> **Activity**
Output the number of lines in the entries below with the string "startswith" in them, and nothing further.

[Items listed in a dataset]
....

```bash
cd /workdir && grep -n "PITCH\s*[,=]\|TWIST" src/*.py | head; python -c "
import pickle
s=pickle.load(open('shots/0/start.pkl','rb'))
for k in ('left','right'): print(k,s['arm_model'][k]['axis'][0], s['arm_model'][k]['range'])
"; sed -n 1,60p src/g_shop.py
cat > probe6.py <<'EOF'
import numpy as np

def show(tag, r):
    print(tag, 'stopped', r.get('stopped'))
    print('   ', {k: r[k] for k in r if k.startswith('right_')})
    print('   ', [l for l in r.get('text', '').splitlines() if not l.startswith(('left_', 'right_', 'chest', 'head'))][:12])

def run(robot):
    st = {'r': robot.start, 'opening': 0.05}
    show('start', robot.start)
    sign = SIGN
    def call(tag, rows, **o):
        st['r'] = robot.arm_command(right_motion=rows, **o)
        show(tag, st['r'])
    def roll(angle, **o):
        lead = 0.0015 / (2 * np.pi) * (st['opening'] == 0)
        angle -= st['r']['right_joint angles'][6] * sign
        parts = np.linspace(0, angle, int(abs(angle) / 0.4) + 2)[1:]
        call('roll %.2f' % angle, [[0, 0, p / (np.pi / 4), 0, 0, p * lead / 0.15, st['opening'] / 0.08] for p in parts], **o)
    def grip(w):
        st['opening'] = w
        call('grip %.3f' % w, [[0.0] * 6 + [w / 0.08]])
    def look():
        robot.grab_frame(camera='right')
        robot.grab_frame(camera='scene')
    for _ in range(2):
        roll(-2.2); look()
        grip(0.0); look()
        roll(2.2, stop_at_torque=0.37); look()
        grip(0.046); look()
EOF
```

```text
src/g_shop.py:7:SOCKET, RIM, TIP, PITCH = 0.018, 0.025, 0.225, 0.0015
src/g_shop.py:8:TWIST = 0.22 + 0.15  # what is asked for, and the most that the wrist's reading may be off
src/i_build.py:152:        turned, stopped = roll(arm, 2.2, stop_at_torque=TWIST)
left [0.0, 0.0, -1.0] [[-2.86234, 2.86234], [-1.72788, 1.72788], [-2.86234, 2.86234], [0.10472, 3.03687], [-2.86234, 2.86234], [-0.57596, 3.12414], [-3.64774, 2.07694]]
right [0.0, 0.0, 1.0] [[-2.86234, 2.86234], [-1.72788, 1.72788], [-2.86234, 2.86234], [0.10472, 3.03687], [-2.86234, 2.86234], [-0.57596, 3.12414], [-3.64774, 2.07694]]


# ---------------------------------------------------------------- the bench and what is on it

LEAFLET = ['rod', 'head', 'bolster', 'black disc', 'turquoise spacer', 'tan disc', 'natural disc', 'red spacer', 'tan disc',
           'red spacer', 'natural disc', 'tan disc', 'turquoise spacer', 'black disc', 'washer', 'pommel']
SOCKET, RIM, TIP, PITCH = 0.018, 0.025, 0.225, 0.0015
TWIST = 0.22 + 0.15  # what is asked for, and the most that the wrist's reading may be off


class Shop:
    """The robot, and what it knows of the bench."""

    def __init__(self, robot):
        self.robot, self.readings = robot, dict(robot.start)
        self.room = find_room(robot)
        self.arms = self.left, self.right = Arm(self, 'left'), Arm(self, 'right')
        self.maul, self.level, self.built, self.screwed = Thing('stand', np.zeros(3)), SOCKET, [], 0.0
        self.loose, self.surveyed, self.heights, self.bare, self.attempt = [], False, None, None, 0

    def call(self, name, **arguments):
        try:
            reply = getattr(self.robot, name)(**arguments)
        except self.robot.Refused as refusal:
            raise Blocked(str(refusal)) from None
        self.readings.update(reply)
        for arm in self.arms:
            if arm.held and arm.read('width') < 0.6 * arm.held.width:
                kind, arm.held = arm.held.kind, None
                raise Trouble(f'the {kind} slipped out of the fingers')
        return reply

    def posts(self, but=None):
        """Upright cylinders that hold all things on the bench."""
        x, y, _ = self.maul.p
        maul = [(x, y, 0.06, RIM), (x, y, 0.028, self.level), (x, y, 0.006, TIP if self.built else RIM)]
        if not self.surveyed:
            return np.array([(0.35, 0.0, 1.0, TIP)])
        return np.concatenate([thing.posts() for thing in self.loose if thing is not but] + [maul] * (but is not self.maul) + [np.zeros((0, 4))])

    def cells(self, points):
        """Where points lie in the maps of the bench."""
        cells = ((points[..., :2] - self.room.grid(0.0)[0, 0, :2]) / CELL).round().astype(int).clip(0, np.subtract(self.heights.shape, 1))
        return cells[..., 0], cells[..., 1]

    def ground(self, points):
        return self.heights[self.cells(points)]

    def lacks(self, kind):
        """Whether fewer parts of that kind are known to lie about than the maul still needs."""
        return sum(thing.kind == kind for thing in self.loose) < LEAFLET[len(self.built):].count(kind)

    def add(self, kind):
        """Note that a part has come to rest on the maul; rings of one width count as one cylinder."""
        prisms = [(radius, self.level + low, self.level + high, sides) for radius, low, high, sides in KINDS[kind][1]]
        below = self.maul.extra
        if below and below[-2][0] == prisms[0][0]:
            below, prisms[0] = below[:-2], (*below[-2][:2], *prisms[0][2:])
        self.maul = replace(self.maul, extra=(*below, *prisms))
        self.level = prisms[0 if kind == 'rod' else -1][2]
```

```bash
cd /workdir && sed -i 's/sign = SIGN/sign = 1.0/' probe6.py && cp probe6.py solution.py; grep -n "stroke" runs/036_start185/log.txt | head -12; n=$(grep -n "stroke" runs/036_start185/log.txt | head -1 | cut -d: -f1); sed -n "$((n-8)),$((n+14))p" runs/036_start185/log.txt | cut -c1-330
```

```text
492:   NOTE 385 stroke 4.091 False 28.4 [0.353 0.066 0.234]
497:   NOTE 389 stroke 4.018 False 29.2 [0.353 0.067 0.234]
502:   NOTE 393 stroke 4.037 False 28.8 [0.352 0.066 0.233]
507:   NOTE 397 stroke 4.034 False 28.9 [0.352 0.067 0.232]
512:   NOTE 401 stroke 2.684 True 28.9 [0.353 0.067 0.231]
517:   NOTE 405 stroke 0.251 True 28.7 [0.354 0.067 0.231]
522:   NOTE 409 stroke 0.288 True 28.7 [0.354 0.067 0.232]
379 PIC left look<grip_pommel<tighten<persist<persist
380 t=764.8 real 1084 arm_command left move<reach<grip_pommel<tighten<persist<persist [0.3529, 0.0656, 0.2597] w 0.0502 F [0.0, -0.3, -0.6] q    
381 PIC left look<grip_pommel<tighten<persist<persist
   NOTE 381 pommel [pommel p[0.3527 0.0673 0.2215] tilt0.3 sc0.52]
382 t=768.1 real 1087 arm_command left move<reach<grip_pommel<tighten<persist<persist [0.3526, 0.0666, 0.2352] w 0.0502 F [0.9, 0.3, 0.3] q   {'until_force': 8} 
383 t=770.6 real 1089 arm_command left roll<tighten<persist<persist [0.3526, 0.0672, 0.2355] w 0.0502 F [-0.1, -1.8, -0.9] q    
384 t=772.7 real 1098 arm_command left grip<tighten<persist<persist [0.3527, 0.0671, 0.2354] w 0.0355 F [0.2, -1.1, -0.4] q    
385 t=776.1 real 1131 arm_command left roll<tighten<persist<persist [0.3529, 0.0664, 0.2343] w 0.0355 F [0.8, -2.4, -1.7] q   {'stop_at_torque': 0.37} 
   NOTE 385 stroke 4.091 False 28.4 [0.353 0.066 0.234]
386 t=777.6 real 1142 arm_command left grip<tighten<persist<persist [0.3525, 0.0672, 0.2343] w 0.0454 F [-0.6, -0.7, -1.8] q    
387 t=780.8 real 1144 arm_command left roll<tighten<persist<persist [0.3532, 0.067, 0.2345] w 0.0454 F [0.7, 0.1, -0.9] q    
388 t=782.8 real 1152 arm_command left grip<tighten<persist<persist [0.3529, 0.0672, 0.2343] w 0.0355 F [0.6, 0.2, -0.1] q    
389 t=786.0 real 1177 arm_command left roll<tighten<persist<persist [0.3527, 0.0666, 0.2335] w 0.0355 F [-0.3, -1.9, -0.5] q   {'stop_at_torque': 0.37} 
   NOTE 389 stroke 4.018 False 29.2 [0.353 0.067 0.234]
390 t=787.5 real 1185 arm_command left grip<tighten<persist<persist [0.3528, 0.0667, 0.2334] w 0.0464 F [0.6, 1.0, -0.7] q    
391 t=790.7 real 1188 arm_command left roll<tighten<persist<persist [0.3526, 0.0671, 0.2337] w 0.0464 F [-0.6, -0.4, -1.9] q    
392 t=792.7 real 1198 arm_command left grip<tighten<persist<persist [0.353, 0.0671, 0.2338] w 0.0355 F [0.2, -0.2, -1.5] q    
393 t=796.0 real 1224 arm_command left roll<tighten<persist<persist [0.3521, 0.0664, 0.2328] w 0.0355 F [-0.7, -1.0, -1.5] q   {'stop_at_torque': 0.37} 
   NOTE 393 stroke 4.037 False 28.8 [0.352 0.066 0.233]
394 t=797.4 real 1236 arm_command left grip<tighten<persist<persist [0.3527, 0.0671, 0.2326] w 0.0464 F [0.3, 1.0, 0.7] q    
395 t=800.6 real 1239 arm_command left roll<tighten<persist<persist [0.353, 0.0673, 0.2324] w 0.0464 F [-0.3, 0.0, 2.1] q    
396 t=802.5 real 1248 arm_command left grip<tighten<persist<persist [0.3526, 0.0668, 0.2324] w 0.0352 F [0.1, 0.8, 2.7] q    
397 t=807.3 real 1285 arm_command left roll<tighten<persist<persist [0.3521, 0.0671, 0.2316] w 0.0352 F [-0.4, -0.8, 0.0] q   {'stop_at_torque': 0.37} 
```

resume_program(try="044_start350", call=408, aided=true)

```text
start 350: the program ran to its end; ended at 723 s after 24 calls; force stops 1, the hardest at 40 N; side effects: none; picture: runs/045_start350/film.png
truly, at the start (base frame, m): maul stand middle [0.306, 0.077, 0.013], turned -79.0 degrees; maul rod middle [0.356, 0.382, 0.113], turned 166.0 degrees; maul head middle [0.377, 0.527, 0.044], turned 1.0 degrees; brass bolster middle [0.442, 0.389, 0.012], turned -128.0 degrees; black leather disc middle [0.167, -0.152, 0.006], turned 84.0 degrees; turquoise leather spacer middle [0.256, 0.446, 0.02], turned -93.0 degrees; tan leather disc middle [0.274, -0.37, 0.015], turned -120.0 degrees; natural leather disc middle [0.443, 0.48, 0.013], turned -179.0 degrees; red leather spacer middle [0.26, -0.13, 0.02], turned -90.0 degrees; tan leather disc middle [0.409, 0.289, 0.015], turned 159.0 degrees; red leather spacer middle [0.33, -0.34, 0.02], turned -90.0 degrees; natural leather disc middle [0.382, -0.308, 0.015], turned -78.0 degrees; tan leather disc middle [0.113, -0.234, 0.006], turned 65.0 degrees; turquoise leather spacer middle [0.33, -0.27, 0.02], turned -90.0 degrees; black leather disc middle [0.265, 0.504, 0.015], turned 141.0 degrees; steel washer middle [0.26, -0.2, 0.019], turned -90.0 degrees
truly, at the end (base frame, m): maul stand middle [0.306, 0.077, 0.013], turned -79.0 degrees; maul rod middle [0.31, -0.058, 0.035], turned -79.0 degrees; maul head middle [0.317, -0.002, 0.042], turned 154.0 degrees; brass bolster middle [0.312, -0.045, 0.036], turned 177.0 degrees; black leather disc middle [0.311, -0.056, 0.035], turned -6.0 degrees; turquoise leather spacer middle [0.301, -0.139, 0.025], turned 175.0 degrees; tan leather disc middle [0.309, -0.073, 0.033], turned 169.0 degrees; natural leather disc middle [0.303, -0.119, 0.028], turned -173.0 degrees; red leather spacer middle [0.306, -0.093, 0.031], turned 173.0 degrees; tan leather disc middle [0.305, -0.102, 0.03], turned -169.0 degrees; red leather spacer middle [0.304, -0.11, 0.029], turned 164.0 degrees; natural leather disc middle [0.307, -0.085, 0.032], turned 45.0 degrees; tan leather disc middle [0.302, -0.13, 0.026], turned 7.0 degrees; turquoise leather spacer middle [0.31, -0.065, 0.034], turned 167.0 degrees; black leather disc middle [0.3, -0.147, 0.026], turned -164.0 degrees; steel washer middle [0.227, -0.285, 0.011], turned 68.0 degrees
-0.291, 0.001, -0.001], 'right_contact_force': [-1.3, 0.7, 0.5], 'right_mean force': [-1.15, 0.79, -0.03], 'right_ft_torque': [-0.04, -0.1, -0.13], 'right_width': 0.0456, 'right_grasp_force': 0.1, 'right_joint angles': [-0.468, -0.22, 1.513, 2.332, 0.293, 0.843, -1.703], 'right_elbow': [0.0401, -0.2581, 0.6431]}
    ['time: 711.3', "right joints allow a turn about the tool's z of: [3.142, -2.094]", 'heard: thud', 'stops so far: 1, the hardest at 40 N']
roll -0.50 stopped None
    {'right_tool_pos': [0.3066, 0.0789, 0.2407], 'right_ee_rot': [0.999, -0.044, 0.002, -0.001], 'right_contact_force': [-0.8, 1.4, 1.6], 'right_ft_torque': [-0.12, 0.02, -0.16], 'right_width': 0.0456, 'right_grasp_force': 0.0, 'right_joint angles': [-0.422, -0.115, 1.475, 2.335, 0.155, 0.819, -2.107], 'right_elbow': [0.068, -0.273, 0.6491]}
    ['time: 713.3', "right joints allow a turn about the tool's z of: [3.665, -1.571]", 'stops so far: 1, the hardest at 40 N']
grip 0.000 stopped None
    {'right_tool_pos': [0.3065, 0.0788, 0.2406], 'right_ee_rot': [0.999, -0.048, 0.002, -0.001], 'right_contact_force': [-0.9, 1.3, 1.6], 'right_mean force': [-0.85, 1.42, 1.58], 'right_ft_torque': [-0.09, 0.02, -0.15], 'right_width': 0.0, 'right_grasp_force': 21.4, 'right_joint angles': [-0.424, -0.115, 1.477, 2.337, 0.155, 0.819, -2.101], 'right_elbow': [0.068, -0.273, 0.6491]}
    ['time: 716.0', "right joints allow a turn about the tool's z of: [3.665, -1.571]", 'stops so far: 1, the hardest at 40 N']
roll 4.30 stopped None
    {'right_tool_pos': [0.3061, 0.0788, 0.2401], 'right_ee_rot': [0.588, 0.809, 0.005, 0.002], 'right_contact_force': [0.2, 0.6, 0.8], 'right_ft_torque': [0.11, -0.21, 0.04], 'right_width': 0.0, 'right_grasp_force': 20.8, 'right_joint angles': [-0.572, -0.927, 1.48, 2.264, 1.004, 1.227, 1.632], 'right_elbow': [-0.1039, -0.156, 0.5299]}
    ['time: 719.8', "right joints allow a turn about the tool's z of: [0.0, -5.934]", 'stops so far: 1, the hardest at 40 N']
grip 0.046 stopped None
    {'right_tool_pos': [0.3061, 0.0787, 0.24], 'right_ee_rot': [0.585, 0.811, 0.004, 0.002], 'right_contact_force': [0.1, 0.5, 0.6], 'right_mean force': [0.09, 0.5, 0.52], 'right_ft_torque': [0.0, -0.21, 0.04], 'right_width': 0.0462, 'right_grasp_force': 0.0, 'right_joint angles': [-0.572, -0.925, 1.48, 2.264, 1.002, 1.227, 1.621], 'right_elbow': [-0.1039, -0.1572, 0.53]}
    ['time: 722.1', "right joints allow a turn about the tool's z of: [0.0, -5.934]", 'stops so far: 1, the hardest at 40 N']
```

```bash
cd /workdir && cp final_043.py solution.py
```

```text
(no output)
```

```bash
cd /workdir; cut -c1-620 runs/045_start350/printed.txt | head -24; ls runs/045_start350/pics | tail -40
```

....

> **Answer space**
2